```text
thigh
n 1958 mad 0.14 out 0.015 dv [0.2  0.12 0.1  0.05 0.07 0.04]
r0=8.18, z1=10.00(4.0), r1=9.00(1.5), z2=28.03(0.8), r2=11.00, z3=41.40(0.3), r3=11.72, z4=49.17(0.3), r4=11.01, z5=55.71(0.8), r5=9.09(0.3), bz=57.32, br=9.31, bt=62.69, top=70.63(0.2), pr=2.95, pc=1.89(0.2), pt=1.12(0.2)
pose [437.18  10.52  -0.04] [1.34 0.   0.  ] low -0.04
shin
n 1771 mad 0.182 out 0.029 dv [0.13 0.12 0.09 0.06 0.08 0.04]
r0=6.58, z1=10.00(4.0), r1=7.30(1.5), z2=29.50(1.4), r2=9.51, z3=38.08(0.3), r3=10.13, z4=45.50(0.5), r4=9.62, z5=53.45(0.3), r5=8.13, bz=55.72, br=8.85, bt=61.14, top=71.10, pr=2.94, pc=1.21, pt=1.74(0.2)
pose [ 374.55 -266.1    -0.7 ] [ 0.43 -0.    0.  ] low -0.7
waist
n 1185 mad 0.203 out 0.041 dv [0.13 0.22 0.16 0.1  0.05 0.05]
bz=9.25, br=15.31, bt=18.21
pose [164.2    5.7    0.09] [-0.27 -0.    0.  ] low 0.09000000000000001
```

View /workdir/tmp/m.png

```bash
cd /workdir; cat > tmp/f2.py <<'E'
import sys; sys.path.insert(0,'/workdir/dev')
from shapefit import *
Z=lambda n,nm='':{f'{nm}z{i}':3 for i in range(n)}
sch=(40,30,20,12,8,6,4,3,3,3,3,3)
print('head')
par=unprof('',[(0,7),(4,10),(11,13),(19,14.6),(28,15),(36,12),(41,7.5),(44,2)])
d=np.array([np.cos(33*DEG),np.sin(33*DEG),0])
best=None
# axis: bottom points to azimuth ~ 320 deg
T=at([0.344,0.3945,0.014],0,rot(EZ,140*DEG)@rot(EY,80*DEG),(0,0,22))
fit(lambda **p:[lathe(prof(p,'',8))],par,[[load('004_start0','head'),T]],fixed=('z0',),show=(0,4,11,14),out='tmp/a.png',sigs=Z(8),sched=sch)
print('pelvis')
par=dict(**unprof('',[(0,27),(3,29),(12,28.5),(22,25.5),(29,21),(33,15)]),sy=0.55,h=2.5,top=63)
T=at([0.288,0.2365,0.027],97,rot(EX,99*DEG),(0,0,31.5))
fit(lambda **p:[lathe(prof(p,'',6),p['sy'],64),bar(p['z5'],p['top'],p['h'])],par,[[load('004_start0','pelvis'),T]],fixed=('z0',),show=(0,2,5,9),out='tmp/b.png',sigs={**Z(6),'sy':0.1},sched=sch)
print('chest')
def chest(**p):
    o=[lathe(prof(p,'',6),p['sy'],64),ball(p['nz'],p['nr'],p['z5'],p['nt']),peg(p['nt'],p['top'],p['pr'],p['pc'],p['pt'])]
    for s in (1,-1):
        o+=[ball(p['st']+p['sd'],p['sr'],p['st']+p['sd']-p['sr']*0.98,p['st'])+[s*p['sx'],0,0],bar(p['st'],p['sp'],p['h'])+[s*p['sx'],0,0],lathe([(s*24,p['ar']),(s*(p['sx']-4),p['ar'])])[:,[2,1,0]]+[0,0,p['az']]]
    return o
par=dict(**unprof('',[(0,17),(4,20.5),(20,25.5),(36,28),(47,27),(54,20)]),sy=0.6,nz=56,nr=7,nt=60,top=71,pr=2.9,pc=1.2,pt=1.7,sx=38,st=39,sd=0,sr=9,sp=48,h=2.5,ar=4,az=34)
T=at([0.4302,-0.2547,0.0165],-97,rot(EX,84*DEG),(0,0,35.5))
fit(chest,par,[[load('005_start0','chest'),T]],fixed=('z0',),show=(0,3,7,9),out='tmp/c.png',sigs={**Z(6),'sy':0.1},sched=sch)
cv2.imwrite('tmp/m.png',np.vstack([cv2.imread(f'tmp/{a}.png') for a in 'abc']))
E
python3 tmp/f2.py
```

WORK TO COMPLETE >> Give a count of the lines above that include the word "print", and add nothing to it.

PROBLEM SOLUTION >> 3